- Mantashe’s position has complicated the implementation of an $8.5 billion pledge by rich nations to help South Africa move to green energy.
- According to the nation’s energy minister, South Africa must balance reducing emissions with increasing electricity access and developing its natural resources.
According to the nation’s energy minister, South Africa must balance the need to cut emissions with increasing electricity access and developing its natural resources. According to the nation’s energy minister, South Africa must balance reducing emissions with increasing electricity access and expanding its natural resources. “We can’t be only about decarbonization,” Minister of Mineral Resources and Energy Gwede Mantashe said in a televised speech in Johannesburg on Friday. “We must deal with energy poverty.”
South Africa’s transition from a reliance on coal to cleaner sources of power is a massive undertaking that includes changing a significant social aspect centred on mining the dirtiest fossil fuel. Mantashe’s position has complicated the implementation of an $8.5 billion pledge by rich nations to help South Africa move to green energy. The Minister said Just Transition must be people-centred and consider the socio-economic conditions of communities directly affected by the transition, such as the communities in the Mpumalanga coal belt. Mantashe, a former mine worker and labour union leader who has previously said he doesn’t have a problem identifying as a “coal fundamentalist,” has overseen a stop-start program to boost renewable power generation.
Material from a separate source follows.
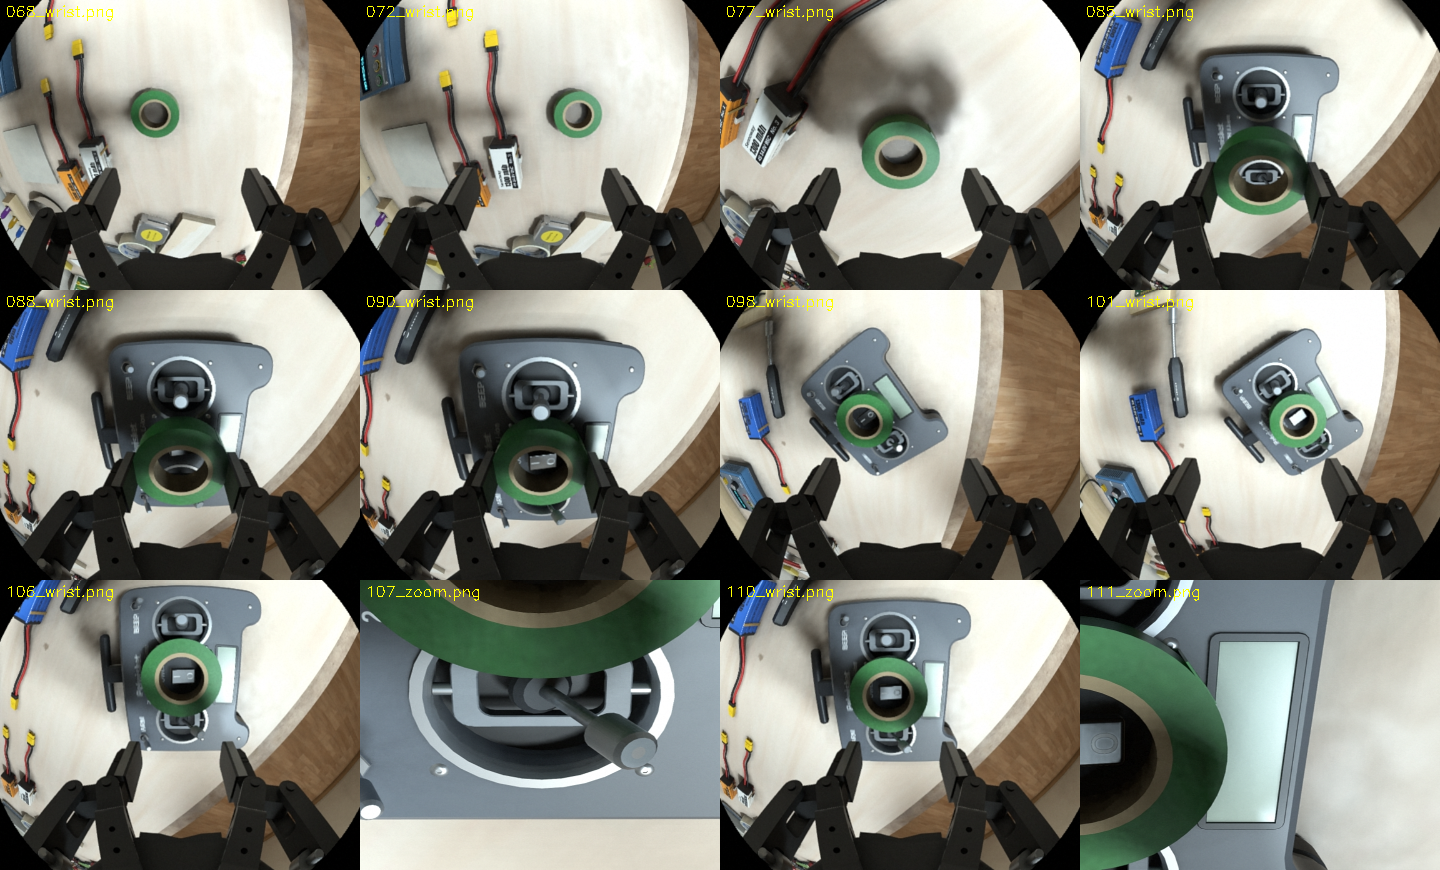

South Africans must “never allow ourselves to be encircled by the developed nations who fund lobbyists to pit our country’s developmental needs against their self-serving protection of the environment,” he said. “Our country deserves an opportunity to transition at pace and scale determined by its citizens.” The country has several offshore oil and gas prospects, proven by recent discoveries in neighbouring Namibia. Still, searches for the resources have been blocked by environmental groups, according to Mantashe. “Every time we touch that, we go to court. Touch it, go to court.”